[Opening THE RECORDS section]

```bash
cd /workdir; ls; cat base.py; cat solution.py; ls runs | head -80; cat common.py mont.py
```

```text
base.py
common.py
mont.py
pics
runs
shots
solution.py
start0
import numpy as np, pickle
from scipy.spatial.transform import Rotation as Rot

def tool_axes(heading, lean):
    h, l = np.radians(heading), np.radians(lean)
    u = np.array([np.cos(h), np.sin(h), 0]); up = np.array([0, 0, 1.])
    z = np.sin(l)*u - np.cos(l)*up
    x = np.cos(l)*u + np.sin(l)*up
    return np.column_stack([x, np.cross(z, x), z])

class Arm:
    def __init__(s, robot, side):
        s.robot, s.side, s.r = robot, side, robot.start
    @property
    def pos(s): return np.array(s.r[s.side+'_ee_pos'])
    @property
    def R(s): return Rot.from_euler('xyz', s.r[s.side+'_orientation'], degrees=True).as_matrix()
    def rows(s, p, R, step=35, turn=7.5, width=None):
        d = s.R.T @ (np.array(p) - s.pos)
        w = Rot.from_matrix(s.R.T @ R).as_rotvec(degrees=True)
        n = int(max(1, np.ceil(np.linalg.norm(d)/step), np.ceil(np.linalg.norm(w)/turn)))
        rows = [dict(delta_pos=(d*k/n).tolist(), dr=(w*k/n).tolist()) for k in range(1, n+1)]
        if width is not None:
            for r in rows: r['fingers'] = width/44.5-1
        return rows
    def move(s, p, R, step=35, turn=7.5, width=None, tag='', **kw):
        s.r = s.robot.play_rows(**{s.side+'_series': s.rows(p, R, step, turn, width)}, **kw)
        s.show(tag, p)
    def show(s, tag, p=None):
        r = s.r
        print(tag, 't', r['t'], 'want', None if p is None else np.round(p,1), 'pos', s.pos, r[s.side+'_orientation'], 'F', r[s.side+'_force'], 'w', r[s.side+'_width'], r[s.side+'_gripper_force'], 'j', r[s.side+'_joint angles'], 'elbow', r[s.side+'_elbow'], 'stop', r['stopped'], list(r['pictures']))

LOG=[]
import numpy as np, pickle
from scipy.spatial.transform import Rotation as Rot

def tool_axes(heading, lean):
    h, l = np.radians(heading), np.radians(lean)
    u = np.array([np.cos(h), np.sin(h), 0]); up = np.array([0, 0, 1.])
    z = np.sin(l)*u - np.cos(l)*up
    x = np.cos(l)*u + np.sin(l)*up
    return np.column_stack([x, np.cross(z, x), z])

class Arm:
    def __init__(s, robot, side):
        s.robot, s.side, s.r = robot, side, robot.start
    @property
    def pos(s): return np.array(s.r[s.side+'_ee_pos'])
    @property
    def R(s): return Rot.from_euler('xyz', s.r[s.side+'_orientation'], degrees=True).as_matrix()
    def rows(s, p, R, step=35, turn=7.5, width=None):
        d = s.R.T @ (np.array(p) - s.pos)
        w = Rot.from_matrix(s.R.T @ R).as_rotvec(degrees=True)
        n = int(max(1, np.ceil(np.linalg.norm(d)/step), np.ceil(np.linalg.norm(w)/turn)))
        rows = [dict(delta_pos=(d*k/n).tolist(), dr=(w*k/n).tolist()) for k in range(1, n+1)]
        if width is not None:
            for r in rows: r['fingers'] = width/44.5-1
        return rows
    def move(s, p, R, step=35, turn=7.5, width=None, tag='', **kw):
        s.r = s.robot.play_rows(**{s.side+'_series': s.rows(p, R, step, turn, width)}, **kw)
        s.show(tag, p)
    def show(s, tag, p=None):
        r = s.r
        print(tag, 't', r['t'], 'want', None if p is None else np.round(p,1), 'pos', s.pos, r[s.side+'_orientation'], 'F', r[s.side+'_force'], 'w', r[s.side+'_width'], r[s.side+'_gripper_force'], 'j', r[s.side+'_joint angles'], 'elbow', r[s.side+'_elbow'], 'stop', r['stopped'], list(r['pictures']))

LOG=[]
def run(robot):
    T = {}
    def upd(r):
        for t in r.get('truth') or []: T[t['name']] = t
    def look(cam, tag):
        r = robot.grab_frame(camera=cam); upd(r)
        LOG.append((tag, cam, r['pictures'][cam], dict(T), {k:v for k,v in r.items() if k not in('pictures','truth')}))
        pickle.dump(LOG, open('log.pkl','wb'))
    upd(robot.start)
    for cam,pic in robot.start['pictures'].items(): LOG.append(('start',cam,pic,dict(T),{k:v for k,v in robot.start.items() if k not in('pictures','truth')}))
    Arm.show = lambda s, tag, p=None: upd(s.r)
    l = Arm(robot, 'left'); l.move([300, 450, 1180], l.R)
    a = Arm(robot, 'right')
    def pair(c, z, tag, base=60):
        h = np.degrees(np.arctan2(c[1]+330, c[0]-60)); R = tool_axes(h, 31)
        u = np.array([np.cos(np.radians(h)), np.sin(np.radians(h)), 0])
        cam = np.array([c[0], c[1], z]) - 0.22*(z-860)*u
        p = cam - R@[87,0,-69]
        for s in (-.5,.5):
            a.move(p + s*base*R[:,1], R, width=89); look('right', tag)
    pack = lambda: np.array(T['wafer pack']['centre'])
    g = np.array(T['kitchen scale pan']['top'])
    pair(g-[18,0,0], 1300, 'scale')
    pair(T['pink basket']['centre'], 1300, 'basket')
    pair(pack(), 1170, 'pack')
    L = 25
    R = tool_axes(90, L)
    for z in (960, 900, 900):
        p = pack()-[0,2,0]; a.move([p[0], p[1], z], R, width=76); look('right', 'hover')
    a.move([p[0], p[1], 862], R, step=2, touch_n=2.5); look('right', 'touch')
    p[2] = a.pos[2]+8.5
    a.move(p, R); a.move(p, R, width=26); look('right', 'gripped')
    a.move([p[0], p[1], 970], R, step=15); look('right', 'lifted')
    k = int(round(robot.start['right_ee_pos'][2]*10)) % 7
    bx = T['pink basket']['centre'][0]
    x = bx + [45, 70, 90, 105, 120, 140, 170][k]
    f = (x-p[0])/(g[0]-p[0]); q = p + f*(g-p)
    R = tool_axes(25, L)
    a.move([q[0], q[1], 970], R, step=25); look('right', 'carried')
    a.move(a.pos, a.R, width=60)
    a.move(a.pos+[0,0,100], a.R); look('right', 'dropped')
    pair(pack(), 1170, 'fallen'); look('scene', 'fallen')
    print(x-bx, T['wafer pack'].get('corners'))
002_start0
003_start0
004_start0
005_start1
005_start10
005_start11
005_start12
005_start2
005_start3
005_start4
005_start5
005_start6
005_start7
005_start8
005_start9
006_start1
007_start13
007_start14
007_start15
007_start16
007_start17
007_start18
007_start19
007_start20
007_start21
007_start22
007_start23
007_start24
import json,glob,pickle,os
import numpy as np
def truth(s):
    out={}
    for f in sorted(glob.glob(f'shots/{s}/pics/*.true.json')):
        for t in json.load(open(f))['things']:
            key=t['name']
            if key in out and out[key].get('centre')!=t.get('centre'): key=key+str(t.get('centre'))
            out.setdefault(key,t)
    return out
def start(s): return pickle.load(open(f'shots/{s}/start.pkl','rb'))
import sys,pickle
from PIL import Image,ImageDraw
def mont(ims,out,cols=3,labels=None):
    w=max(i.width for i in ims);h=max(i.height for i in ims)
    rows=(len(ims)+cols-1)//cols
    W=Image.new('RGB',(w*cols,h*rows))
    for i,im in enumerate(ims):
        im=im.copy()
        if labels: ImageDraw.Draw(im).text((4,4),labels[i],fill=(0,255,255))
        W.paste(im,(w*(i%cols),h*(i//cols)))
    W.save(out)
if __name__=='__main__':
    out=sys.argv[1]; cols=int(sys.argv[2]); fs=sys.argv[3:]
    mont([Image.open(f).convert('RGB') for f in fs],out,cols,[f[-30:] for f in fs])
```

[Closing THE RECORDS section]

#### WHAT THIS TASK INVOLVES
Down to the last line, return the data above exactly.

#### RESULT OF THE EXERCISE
```bash
cd /workdir; ls; cat base.py; cat solution.py; ls runs | head -80; cat common.py mont.py
```

```text
base.py
common.py
mont.py
pics
runs
shots
solution.py
start0
import numpy as np, pickle
from scipy.spatial.transform import Rotation as Rot

def tool_axes(heading, lean):
    h, l = np.radians(heading), np.radians(lean)
    u = np.array([np.cos(h), np.sin(h), 0]); up = np.array([0, 0, 1.])
    z = np.sin(l)*u - np.cos(l)*up
    x = np.cos(l)*u + np.sin(l)*up
    return np.column_stack([x, np.cross(z, x), z])

class Arm:
    def __init__(s, robot, side):
        s.robot, s.side, s.r = robot, side, robot.start
    @property
    def pos(s): return np.array(s.r[s.side+'_ee_pos'])
    @property
    def R(s): return Rot.from_euler('xyz', s.r[s.side+'_orientation'], degrees=True).as_matrix()
    def rows(s, p, R, step=35, turn=7.5, width=None):
        d = s.R.T @ (np.array(p) - s.pos)
        w = Rot.from_matrix(s.R.T @ R).as_rotvec(degrees=True)
        n = int(max(1, np.ceil(np.linalg.norm(d)/step), np.ceil(np.linalg.norm(w)/turn)))
        rows = [dict(delta_pos=(d*k/n).tolist(), dr=(w*k/n).tolist()) for k in range(1, n+1)]
        if width is not None:
            for r in rows: r['fingers'] = width/44.5-1
        return rows
    def move(s, p, R, step=35, turn=7.5, width=None, tag='', **kw):
        s.r = s.robot.play_rows(**{s.side+'_series': s.rows(p, R, step, turn, width)}, **kw)
        s.show(tag, p)
    def show(s, tag, p=None):
        r = s.r
        print(tag, 't', r['t'], 'want', None if p is None else np.round(p,1), 'pos', s.pos, r[s.side+'_orientation'], 'F', r[s.side+'_force'], 'w', r[s.side+'_width'], r[s.side+'_gripper_force'], 'j', r[s.side+'_joint angles'], 'elbow', r[s.side+'_elbow'], 'stop', r['stopped'], list(r['pictures']))

LOG=[]
import numpy as np, pickle
from scipy.spatial.transform import Rotation as Rot

def tool_axes(heading, lean):
    h, l = np.radians(heading), np.radians(lean)
    u = np.array([np.cos(h), np.sin(h), 0]); up = np.array([0, 0, 1.])
    z = np.sin(l)*u - np.cos(l)*up
    x = np.cos(l)*u + np.sin(l)*up
    return np.column_stack([x, np.cross(z, x), z])

class Arm:
    def __init__(s, robot, side):
        s.robot, s.side, s.r = robot, side, robot.start
    @property
    def pos(s): return np.array(s.r[s.side+'_ee_pos'])
    @property
    def R(s): return Rot.from_euler('xyz', s.r[s.side+'_orientation'], degrees=True).as_matrix()
    def rows(s, p, R, step=35, turn=7.5, width=None):
        d = s.R.T @ (np.array(p) - s.pos)
        w = Rot.from_matrix(s.R.T @ R).as_rotvec(degrees=True)
        n = int(max(1, np.ceil(np.linalg.norm(d)/step), np.ceil(np.linalg.norm(w)/turn)))
        rows = [dict(delta_pos=(d*k/n).tolist(), dr=(w*k/n).tolist()) for k in range(1, n+1)]
        if width is not None:
            for r in rows: r['fingers'] = width/44.5-1
        return rows
    def move(s, p, R, step=35, turn=7.5, width=None, tag='', **kw):
        s.r = s.robot.play_rows(**{s.side+'_series': s.rows(p, R, step, turn, width)}, **kw)
        s.show(tag, p)
    def show(s, tag, p=None):
        r = s.r
        print(tag, 't', r['t'], 'want', None if p is None else np.round(p,1), 'pos', s.pos, r[s.side+'_orientation'], 'F', r[s.side+'_force'], 'w', r[s.side+'_width'], r[s.side+'_gripper_force'], 'j', r[s.side+'_joint angles'], 'elbow', r[s.side+'_elbow'], 'stop', r['stopped'], list(r['pictures']))

LOG=[]
def run(robot):
    T = {}
    def upd(r):
        for t in r.get('truth') or []: T[t['name']] = t
    def look(cam, tag):
        r = robot.grab_frame(camera=cam); upd(r)
        LOG.append((tag, cam, r['pictures'][cam], dict(T), {k:v for k,v in r.items() if k not in('pictures','truth')}))
        pickle.dump(LOG, open('log.pkl','wb'))
    upd(robot.start)
    for cam,pic in robot.start['pictures'].items(): LOG.append(('start',cam,pic,dict(T),{k:v for k,v in robot.start.items() if k not in('pictures','truth')}))
    Arm.show = lambda s, tag, p=None: upd(s.r)
    l = Arm(robot, 'left'); l.move([300, 450, 1180], l.R)
    a = Arm(robot, 'right')
    def pair(c, z, tag, base=60):
        h = np.degrees(np.arctan2(c[1]+330, c[0]-60)); R = tool_axes(h, 31)
        u = np.array([np.cos(np.radians(h)), np.sin(np.radians(h)), 0])
        cam = np.array([c[0], c[1], z]) - 0.22*(z-860)*u
        p = cam - R@[87,0,-69]
        for s in (-.5,.5):
            a.move(p + s*base*R[:,1], R, width=89); look('right', tag)
    pack = lambda: np.array(T['wafer pack']['centre'])
    g = np.array(T['kitchen scale pan']['top'])
    pair(g-[18,0,0], 1300, 'scale')
    pair(T['pink basket']['centre'], 1300, 'basket')
    pair(pack(), 1170, 'pack')
    L = 25
    R = tool_axes(90, L)
    for z in (960, 900, 900):
        p = pack()-[0,2,0]; a.move([p[0], p[1], z], R, width=76); look('right', 'hover')
    a.move([p[0], p[1], 862], R, step=2, touch_n=2.5); look('right', 'touch')
    p[2] = a.pos[2]+8.5
    a.move(p, R); a.move(p, R, width=26); look('right', 'gripped')
    a.move([p[0], p[1], 970], R, step=15); look('right', 'lifted')
    k = int(round(robot.start['right_ee_pos'][2]*10)) % 7
    bx = T['pink basket']['centre'][0]
    x = bx + [45, 70, 90, 105, 120, 140, 170][k]
    f = (x-p[0])/(g[0]-p[0]); q = p + f*(g-p)
    R = tool_axes(25, L)
    a.move([q[0], q[1], 970], R, step=25); look('right', 'carried')
    a.move(a.pos, a.R, width=60)
    a.move(a.pos+[0,0,100], a.R); look('right', 'dropped')
    pair(pack(), 1170, 'fallen'); look('scene', 'fallen')
    print(x-bx, T['wafer pack'].get('corners'))
002_start0
003_start0
004_start0
005_start1
005_start10
005_start11
005_start12
005_start2
005_start3
005_start4
005_start5
005_start6
005_start7
005_start8
005_start9
006_start1
007_start13
007_start14
007_start15
007_start16
007_start17
007_start18
007_start19
007_start20
007_start21
007_start22
007_start23
007_start24
import json,glob,pickle,os
import numpy as np
def truth(s):
    out={}
    for f in sorted(glob.glob(f'shots/{s}/pics/*.true.json')):
        for t in json.load(open(f))['things']:
            key=t['name']
            if key in out and out[key].get('centre')!=t.get('centre'): key=key+str(t.get('centre'))
            out.setdefault(key,t)
    return out
def start(s): return pickle.load(open(f'shots/{s}/start.pkl','rb'))
import sys,pickle
from PIL import Image,ImageDraw
def mont(ims,out,cols=3,labels=None):
    w=max(i.width for i in ims);h=max(i.height for i in ims)
    rows=(len(ims)+cols-1)//cols
    W=Image.new('RGB',(w*cols,h*rows))
    for i,im in enumerate(ims):
        im=im.copy()
        if labels: ImageDraw.Draw(im).text((4,4),labels[i],fill=(0,255,255))
        W.paste(im,(w*(i%cols),h*(i//cols)))
    W.save(out)
if __name__=='__main__':
    out=sys.argv[1]; cols=int(sys.argv[2]); fs=sys.argv[3:]
    mont([Image.open(f).convert('RGB') for f in fs],out,cols,[f[-30:] for f in fs])
```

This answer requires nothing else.